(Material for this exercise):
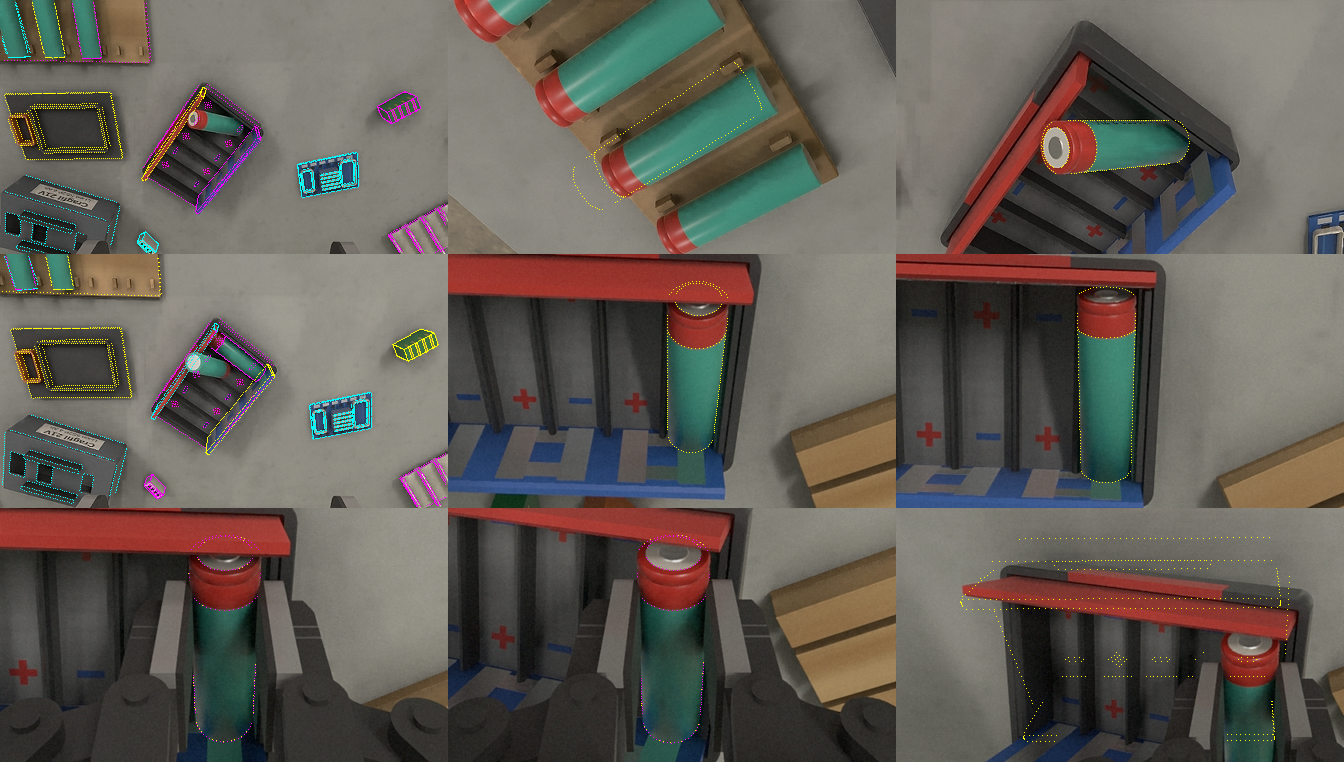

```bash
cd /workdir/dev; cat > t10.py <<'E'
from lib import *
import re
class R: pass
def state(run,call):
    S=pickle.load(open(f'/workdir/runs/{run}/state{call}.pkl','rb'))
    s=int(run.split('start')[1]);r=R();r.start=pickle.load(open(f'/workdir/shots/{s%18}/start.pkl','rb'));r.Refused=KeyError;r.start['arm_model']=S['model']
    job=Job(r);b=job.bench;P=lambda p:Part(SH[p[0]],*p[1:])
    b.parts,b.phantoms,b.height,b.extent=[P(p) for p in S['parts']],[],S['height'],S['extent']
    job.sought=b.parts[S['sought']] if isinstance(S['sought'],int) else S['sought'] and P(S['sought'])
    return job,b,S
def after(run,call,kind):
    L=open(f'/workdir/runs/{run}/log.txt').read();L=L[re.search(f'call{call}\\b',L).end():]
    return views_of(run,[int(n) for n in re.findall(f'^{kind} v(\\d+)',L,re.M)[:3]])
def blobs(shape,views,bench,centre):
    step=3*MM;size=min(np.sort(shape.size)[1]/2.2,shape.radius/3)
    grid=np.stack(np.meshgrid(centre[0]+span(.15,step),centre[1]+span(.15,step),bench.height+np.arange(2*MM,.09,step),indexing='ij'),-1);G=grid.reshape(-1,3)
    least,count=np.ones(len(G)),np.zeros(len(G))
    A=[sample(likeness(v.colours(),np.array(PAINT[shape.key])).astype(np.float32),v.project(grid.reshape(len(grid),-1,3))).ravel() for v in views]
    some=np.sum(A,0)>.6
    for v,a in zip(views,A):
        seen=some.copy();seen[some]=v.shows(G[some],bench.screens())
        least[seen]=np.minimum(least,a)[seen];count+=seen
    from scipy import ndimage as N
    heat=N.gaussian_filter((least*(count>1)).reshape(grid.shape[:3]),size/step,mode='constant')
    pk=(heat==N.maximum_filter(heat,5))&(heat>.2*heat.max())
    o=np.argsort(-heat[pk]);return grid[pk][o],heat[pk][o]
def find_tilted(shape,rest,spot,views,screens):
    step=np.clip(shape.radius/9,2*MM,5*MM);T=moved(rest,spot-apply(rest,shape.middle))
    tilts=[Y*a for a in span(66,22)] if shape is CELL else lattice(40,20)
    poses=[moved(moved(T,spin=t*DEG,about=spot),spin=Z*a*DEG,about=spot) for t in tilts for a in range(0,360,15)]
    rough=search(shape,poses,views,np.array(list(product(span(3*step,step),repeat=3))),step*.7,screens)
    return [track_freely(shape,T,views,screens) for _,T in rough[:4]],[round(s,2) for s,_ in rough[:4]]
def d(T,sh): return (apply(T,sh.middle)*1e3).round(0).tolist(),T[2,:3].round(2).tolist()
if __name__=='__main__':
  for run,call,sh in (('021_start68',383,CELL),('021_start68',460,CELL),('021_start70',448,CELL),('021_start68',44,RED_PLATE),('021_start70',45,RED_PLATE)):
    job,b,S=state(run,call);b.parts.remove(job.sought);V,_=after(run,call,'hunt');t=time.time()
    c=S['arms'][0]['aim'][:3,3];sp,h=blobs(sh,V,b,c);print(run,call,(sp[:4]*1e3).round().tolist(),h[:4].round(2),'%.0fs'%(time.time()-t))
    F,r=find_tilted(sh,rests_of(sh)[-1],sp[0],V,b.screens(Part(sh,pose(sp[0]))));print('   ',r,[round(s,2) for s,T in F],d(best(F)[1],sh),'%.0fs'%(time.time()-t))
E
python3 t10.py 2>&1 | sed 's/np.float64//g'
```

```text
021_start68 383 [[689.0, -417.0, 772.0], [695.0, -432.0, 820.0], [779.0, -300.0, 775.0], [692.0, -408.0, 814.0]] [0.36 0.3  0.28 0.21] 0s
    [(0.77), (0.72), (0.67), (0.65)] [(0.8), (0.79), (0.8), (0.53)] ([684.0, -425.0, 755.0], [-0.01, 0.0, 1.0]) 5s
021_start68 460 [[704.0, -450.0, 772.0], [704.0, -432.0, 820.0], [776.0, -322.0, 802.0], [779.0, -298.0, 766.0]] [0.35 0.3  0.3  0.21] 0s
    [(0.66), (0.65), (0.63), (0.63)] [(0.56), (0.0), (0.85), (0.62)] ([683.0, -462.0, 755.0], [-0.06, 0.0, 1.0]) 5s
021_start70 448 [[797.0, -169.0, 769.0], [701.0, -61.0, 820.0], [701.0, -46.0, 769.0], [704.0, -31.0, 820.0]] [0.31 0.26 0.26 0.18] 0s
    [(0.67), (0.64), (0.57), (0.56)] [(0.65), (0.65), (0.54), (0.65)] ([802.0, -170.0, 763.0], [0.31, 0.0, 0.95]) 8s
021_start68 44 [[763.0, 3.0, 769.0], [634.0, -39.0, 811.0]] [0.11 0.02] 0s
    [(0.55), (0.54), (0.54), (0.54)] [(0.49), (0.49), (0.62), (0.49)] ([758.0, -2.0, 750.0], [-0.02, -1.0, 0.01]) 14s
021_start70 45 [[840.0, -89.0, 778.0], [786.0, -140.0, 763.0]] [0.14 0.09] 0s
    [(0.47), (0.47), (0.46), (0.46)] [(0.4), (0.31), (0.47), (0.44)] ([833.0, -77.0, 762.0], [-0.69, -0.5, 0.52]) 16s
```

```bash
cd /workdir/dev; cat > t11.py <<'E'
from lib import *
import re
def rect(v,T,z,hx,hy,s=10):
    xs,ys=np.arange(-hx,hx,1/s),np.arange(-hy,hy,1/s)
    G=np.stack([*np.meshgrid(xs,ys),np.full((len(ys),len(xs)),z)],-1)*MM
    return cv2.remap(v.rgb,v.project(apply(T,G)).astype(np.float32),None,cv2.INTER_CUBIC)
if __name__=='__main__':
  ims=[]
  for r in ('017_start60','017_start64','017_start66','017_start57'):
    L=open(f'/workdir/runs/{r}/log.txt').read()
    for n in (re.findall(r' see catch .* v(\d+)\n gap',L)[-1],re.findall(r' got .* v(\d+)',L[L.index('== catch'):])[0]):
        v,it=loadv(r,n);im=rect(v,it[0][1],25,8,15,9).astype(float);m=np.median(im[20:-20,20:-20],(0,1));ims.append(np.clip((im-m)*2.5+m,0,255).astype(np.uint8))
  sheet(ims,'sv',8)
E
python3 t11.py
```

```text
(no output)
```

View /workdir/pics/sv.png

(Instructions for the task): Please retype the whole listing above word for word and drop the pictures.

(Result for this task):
```bash
cd /workdir/dev; cat > t10.py <<'E'
from lib import *
import re
class R: pass
def state(run,call):
    S=pickle.load(open(f'/workdir/runs/{run}/state{call}.pkl','rb'))
    s=int(run.split('start')[1]);r=R();r.start=pickle.load(open(f'/workdir/shots/{s%18}/start.pkl','rb'));r.Refused=KeyError;r.start['arm_model']=S['model']
    job=Job(r);b=job.bench;P=lambda p:Part(SH[p[0]],*p[1:])
    b.parts,b.phantoms,b.height,b.extent=[P(p) for p in S['parts']],[],S['height'],S['extent']
    job.sought=b.parts[S['sought']] if isinstance(S['sought'],int) else S['sought'] and P(S['sought'])
    return job,b,S
def after(run,call,kind):
    L=open(f'/workdir/runs/{run}/log.txt').read();L=L[re.search(f'call{call}\\b',L).end():]
    return views_of(run,[int(n) for n in re.findall(f'^{kind} v(\\d+)',L,re.M)[:3]])
def blobs(shape,views,bench,centre):
    step=3*MM;size=min(np.sort(shape.size)[1]/2.2,shape.radius/3)
    grid=np.stack(np.meshgrid(centre[0]+span(.15,step),centre[1]+span(.15,step),bench.height+np.arange(2*MM,.09,step),indexing='ij'),-1);G=grid.reshape(-1,3)
    least,count=np.ones(len(G)),np.zeros(len(G))
    A=[sample(likeness(v.colours(),np.array(PAINT[shape.key])).astype(np.float32),v.project(grid.reshape(len(grid),-1,3))).ravel() for v in views]
    some=np.sum(A,0)>.6
    for v,a in zip(views,A):
        seen=some.copy();seen[some]=v.shows(G[some],bench.screens())
        least[seen]=np.minimum(least,a)[seen];count+=seen
    from scipy import ndimage as N
    heat=N.gaussian_filter((least*(count>1)).reshape(grid.shape[:3]),size/step,mode='constant')
    pk=(heat==N.maximum_filter(heat,5))&(heat>.2*heat.max())
    o=np.argsort(-heat[pk]);return grid[pk][o],heat[pk][o]
def find_tilted(shape,rest,spot,views,screens):
    step=np.clip(shape.radius/9,2*MM,5*MM);T=moved(rest,spot-apply(rest,shape.middle))
    tilts=[Y*a for a in span(66,22)] if shape is CELL else lattice(40,20)
    poses=[moved(moved(T,spin=t*DEG,about=spot),spin=Z*a*DEG,about=spot) for t in tilts for a in range(0,360,15)]
    rough=search(shape,poses,views,np.array(list(product(span(3*step,step),repeat=3))),step*.7,screens)
    return [track_freely(shape,T,views,screens) for _,T in rough[:4]],[round(s,2) for s,_ in rough[:4]]
def d(T,sh): return (apply(T,sh.middle)*1e3).round(0).tolist(),T[2,:3].round(2).tolist()
if __name__=='__main__':
  for run,call,sh in (('021_start68',383,CELL),('021_start68',460,CELL),('021_start70',448,CELL),('021_start68',44,RED_PLATE),('021_start70',45,RED_PLATE)):
    job,b,S=state(run,call);b.parts.remove(job.sought);V,_=after(run,call,'hunt');t=time.time()
    c=S['arms'][0]['aim'][:3,3];sp,h=blobs(sh,V,b,c);print(run,call,(sp[:4]*1e3).round().tolist(),h[:4].round(2),'%.0fs'%(time.time()-t))
    F,r=find_tilted(sh,rests_of(sh)[-1],sp[0],V,b.screens(Part(sh,pose(sp[0]))));print('   ',r,[round(s,2) for s,T in F],d(best(F)[1],sh),'%.0fs'%(time.time()-t))
E
python3 t10.py 2>&1 | sed 's/np.float64//g'
```

```text
021_start68 383 [[689.0, -417.0, 772.0], [695.0, -432.0, 820.0], [779.0, -300.0, 775.0], [692.0, -408.0, 814.0]] [0.36 0.3  0.28 0.21] 0s
    [(0.77), (0.72), (0.67), (0.65)] [(0.8), (0.79), (0.8), (0.53)] ([684.0, -425.0, 755.0], [-0.01, 0.0, 1.0]) 5s
021_start68 460 [[704.0, -450.0, 772.0], [704.0, -432.0, 820.0], [776.0, -322.0, 802.0], [779.0, -298.0, 766.0]] [0.35 0.3  0.3  0.21] 0s
    [(0.66), (0.65), (0.63), (0.63)] [(0.56), (0.0), (0.85), (0.62)] ([683.0, -462.0, 755.0], [-0.06, 0.0, 1.0]) 5s
021_start70 448 [[797.0, -169.0, 769.0], [701.0, -61.0, 820.0], [701.0, -46.0, 769.0], [704.0, -31.0, 820.0]] [0.31 0.26 0.26 0.18] 0s
    [(0.67), (0.64), (0.57), (0.56)] [(0.65), (0.65), (0.54), (0.65)] ([802.0, -170.0, 763.0], [0.31, 0.0, 0.95]) 8s
021_start68 44 [[763.0, 3.0, 769.0], [634.0, -39.0, 811.0]] [0.11 0.02] 0s
    [(0.55), (0.54), (0.54), (0.54)] [(0.49), (0.49), (0.62), (0.49)] ([758.0, -2.0, 750.0], [-0.02, -1.0, 0.01]) 14s
021_start70 45 [[840.0, -89.0, 778.0], [786.0, -140.0, 763.0]] [0.14 0.09] 0s
    [(0.47), (0.47), (0.46), (0.46)] [(0.4), (0.31), (0.47), (0.44)] ([833.0, -77.0, 762.0], [-0.69, -0.5, 0.52]) 16s
```

```bash
cd /workdir/dev; cat > t11.py <<'E'
from lib import *
import re
def rect(v,T,z,hx,hy,s=10):
    xs,ys=np.arange(-hx,hx,1/s),np.arange(-hy,hy,1/s)
    G=np.stack([*np.meshgrid(xs,ys),np.full((len(ys),len(xs)),z)],-1)*MM
    return cv2.remap(v.rgb,v.project(apply(T,G)).astype(np.float32),None,cv2.INTER_CUBIC)
if __name__=='__main__':
  ims=[]
  for r in ('017_start60','017_start64','017_start66','017_start57'):
    L=open(f'/workdir/runs/{r}/log.txt').read()
    for n in (re.findall(r' see catch .* v(\d+)\n gap',L)[-1],re.findall(r' got .* v(\d+)',L[L.index('== catch'):])[0]):
        v,it=loadv(r,n);im=rect(v,it[0][1],25,8,15,9).astype(float);m=np.median(im[20:-20,20:-20],(0,1));ims.append(np.clip((im-m)*2.5+m,0,255).astype(np.uint8))
  sheet(ims,'sv',8)
E
python3 t11.py
```

```text
(no output)
```

View /workdir/pics/sv.png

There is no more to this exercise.